An artificial intelligence tool for automated analysis of large-scale unstructured clinical cine cardiac magnetic resonance databases
- PMID: 37794871
- PMCID: PMC10545512
- DOI: 10.1093/ehjdh/ztad044
An artificial intelligence tool for automated analysis of large-scale unstructured clinical cine cardiac magnetic resonance databases
Abstract
Aims: Artificial intelligence (AI) techniques have been proposed for automating analysis of short-axis (SAX) cine cardiac magnetic resonance (CMR), but no CMR analysis tool exists to automatically analyse large (unstructured) clinical CMR datasets. We develop and validate a robust AI tool for start-to-end automatic quantification of cardiac function from SAX cine CMR in large clinical databases.
Methods and results: Our pipeline for processing and analysing CMR databases includes automated steps to identify the correct data, robust image pre-processing, an AI algorithm for biventricular segmentation of SAX CMR and estimation of functional biomarkers, and automated post-analysis quality control to detect and correct errors. The segmentation algorithm was trained on 2793 CMR scans from two NHS hospitals and validated on additional cases from this dataset (n = 414) and five external datasets (n = 6888), including scans of patients with a range of diseases acquired at 12 different centres using CMR scanners from all major vendors. Median absolute errors in cardiac biomarkers were within the range of inter-observer variability: <8.4 mL (left ventricle volume), <9.2 mL (right ventricle volume), <13.3 g (left ventricular mass), and <5.9% (ejection fraction) across all datasets. Stratification of cases according to phenotypes of cardiac disease and scanner vendors showed good performance across all groups.
Conclusion: We show that our proposed tool, which combines image pre-processing steps, a domain-generalizable AI algorithm trained on a large-scale multi-domain CMR dataset and quality control steps, allows robust analysis of (clinical or research) databases from multiple centres, vendors, and cardiac diseases. This enables translation of our tool for use in fully automated processing of large multi-centre databases.

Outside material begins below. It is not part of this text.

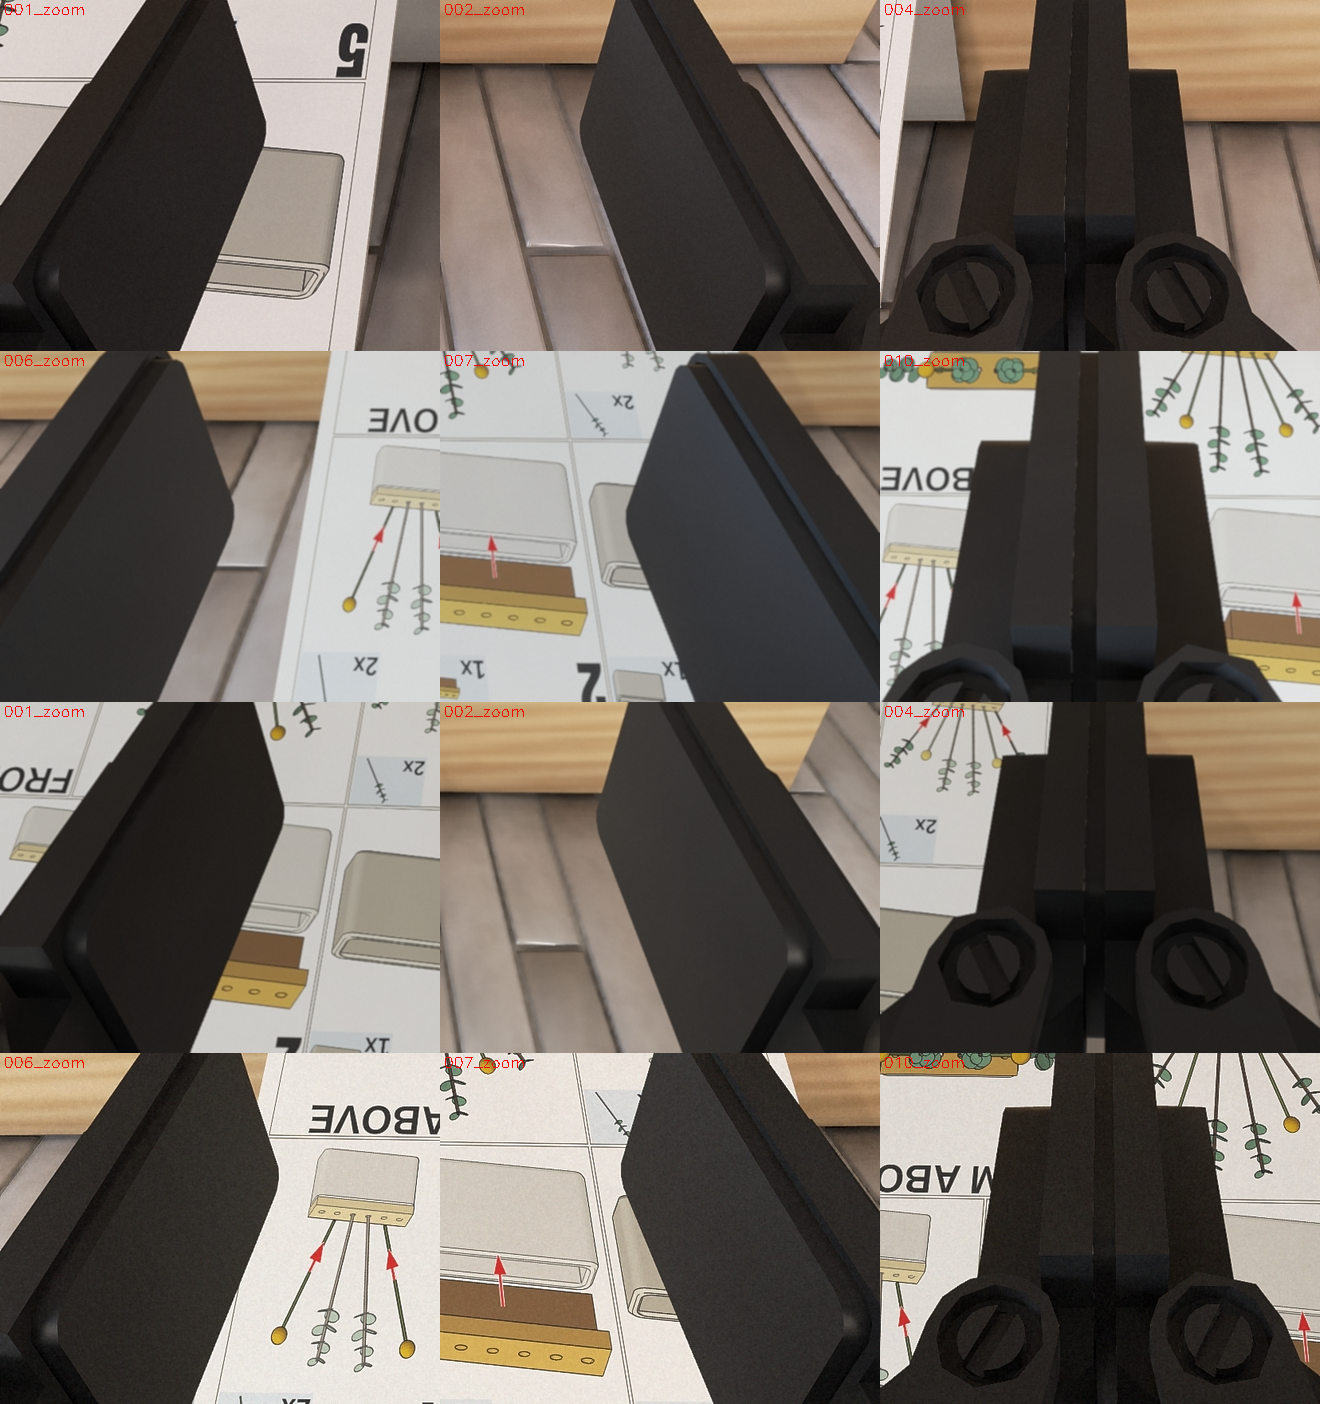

Keywords: Artificial intelligence; Cardiac function; Cardiac magnetic resonance; Cardiac segmentation; Quality control.
© The Author(s) 2023. Published by Oxford University Press on behalf of the European Society of Cardiology.
Conflict of interest statement
Conflict of interest: S.E.P. provided consultancy to Circle Cardiovascular Imaging Inc., Calgary, Alberta, Canada. R.M.J. is an employee of Intelerad Medical Systems Inc., Montreal, Canada. The remaining authors declare that the research was conducted without any commercial or financial relationships that could be construed as a potential conflict of interest.